Sunday 31 March 2019

Some JavaScript Goodies

Time for an entry with some JavaScript discoveries that I've done recently.

Reading some article I came across some code that I could not understand, something like:

class Person{
 [doSomething](){
 
 }
 
 //more code here
}

Odd, right? Well, that [doSomething] is a symbol, there was a previous declaration in the code like this: const doSomething = Symbol('doSomething'); so all in all this is a way to create private members. Typescript is not using this technique at all, the private methods in TypeScript are only at compile time, while this mechanism makes them private at runtime. Anyway, I don't see myself using it, but at least it's good to know.

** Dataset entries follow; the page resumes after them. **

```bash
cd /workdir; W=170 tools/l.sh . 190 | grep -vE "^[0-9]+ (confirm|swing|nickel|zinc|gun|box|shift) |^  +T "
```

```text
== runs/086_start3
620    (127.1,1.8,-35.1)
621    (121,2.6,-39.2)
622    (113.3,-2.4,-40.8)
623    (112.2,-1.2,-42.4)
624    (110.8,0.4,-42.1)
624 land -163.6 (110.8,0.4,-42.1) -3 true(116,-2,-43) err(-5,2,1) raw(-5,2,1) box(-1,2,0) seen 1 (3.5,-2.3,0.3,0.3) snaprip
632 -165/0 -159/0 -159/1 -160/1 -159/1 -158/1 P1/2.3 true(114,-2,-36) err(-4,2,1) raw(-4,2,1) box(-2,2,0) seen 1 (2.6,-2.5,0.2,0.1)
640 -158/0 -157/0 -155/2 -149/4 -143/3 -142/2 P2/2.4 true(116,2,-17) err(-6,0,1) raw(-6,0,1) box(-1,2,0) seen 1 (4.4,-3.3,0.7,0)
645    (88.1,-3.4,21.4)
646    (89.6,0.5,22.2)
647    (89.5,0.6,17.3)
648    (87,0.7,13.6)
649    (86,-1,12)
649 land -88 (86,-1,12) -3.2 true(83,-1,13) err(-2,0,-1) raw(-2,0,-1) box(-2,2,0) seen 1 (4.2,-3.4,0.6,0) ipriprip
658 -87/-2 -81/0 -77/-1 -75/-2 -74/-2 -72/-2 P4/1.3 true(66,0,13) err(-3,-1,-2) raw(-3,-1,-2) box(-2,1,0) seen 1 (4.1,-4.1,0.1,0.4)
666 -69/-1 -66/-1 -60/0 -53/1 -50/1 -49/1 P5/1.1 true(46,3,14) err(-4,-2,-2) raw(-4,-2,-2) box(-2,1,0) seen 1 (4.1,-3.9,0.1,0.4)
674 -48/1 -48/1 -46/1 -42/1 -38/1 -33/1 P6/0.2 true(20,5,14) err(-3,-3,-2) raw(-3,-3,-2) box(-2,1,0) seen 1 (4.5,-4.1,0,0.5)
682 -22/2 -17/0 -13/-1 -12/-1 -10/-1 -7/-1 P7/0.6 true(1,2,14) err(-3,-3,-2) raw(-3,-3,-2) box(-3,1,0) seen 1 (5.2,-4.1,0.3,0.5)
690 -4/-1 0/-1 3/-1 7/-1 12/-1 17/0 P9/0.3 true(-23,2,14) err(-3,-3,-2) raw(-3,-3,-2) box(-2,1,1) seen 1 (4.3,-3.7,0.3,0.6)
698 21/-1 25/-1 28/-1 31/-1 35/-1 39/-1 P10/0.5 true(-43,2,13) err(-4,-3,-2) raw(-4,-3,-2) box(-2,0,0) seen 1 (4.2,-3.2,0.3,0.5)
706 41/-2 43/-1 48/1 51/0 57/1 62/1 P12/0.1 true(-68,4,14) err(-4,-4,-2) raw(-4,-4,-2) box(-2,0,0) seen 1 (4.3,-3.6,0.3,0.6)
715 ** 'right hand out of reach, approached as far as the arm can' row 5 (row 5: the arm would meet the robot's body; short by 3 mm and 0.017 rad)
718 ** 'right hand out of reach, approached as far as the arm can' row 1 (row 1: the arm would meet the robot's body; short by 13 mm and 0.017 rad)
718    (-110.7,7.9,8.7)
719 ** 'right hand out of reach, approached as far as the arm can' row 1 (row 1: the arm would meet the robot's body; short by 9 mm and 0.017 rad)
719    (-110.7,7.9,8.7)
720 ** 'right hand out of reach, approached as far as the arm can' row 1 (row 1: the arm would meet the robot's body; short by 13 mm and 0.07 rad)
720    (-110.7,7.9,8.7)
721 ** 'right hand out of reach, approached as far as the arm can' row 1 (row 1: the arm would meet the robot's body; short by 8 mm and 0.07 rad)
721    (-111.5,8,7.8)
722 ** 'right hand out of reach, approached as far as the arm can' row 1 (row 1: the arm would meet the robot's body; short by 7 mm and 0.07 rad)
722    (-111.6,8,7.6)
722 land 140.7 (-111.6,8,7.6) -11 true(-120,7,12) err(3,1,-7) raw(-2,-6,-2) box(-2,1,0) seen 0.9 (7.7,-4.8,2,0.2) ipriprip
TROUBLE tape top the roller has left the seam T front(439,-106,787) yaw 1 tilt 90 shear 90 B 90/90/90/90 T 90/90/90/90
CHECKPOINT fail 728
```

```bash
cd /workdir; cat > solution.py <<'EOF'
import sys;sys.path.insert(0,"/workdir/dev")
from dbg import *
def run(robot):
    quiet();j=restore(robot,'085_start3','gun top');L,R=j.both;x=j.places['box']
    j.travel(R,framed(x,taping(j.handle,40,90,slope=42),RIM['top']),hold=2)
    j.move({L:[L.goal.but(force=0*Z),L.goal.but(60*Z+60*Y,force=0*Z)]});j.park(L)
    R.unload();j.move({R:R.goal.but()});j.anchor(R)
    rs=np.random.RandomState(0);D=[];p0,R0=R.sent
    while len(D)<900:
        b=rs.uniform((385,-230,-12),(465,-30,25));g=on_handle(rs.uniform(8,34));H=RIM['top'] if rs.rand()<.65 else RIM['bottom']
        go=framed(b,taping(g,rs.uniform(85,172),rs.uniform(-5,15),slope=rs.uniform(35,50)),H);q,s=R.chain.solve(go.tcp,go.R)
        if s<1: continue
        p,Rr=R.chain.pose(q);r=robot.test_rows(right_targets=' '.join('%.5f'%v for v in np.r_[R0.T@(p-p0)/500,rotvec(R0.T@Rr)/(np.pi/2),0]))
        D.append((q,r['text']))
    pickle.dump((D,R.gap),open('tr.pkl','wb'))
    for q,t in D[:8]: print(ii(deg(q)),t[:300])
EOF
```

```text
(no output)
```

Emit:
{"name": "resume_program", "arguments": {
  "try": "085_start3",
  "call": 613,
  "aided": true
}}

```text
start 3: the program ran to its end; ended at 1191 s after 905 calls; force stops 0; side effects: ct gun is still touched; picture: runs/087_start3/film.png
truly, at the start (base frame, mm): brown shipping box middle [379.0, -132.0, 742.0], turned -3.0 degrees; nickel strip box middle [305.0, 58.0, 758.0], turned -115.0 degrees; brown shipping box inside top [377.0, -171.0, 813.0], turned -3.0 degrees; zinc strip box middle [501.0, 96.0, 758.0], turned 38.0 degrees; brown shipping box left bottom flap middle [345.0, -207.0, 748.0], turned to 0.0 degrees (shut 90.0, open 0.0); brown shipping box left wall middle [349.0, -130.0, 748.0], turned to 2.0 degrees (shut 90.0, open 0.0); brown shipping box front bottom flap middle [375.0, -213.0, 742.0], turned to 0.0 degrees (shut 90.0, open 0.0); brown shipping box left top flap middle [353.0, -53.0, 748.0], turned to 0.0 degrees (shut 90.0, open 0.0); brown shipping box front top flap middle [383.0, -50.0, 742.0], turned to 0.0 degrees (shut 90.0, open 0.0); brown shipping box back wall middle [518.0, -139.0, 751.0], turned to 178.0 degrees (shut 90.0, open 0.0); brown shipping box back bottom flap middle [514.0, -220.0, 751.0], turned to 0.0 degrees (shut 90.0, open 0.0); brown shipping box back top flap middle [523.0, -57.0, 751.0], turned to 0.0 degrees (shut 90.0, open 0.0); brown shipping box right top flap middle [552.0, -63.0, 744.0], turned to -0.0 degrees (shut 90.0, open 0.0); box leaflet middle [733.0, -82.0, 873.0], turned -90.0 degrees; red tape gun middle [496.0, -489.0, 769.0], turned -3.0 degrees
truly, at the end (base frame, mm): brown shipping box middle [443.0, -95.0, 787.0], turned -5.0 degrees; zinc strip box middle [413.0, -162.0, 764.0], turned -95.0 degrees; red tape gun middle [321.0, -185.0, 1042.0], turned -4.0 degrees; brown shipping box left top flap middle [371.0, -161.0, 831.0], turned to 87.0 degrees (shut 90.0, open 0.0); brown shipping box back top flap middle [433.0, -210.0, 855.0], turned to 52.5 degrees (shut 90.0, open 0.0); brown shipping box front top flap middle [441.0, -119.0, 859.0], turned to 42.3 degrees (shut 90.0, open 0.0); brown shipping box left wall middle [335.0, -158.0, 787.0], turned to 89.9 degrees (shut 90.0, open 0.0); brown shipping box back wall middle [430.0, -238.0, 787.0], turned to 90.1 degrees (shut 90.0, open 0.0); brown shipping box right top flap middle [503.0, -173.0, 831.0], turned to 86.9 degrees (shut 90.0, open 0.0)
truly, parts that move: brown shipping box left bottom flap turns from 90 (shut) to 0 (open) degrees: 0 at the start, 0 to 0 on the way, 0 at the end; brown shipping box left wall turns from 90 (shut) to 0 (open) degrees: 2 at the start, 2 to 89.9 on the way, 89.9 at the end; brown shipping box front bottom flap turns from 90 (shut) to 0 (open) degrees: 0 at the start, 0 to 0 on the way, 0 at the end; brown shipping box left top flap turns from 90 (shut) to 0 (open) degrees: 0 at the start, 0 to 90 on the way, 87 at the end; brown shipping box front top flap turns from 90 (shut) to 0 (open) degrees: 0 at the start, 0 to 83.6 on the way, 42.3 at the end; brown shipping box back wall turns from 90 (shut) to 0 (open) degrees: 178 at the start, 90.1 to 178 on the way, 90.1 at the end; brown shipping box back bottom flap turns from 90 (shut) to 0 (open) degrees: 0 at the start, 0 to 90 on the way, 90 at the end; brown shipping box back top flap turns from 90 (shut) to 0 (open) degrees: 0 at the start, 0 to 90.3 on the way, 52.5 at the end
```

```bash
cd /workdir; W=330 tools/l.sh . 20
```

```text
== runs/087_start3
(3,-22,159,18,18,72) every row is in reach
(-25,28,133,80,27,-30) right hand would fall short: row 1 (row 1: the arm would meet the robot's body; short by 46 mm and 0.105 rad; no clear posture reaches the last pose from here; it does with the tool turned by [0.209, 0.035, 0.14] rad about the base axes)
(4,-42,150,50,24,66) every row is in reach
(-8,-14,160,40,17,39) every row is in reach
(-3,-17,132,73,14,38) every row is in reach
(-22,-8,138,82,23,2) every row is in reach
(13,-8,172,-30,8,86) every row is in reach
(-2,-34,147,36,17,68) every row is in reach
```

The most common use of push and concat in JavaScript is: push to add a single element to an existing array, concat to merge 2 arrays into a new array. But you can use concat also to add a single element (still creating a new array). This detail is really useful to write the most concise function to get unique elements in one array that I can think of:

function getUniqueItems(arr){
 return arr.reduce((difItems, it) => difItems.indexOf(it) == -1 ? difItems.concat(it) : difItems
 , []);  
}

let ar = [1, 4, 5, 4, 1, 3, 2, 3, 2];
console.log(getUniqueItems(ar));
//[ 1, 4, 5, 3, 2 ]

An interesting point is that thanks to the rest/spread operator (...) we can now easily merge an array into an existing one:

let ar = [1, 2];
let ar2 = [3, 4];
ar.push(...ar2);
console.log(ar);
//[ 1, 2, 3, 4 ]

A while ago I posted about the (at that time new) rest/spread operator. Reading these nice snippets I've found many interesting uses of them. One thing that I have to thank to the ... operator is that it's spared me one of those recurrent dubious moments that made me go back to the documentation again and again to be refreshed about the difference between Function.prototype.call and Function.prototype.apply:

the fundamental difference is that call() accepts an argument list, while apply() accepts a single array of arguments.

With the ... operator we no longer need apply, we can just use call:

let args = [arg1, arg2];

//rather than:
fn.apply(self, args);

//we can just use:
fn.call(self, ...args);

This led me to wonder how does the compiler spread the array and pass it as arguments? The inverse, rest, is very simple, wherever the operator shows up the compiler will add code to push the elements into an array, that's simple, but how does the compiler/interpreter spread that array into an argument list and pass it over to the function? We don't have anything like that in C# or Java, they work the opposite way. Well, I guess all the magic has to be in the Activation Object. A JavaScript function when invoked (activated) ends up with an execution context that contains in its Activation Object, the arguments and local variables. So I guess the compiler just pushes the elements of the array that it's going to spread into this activation object.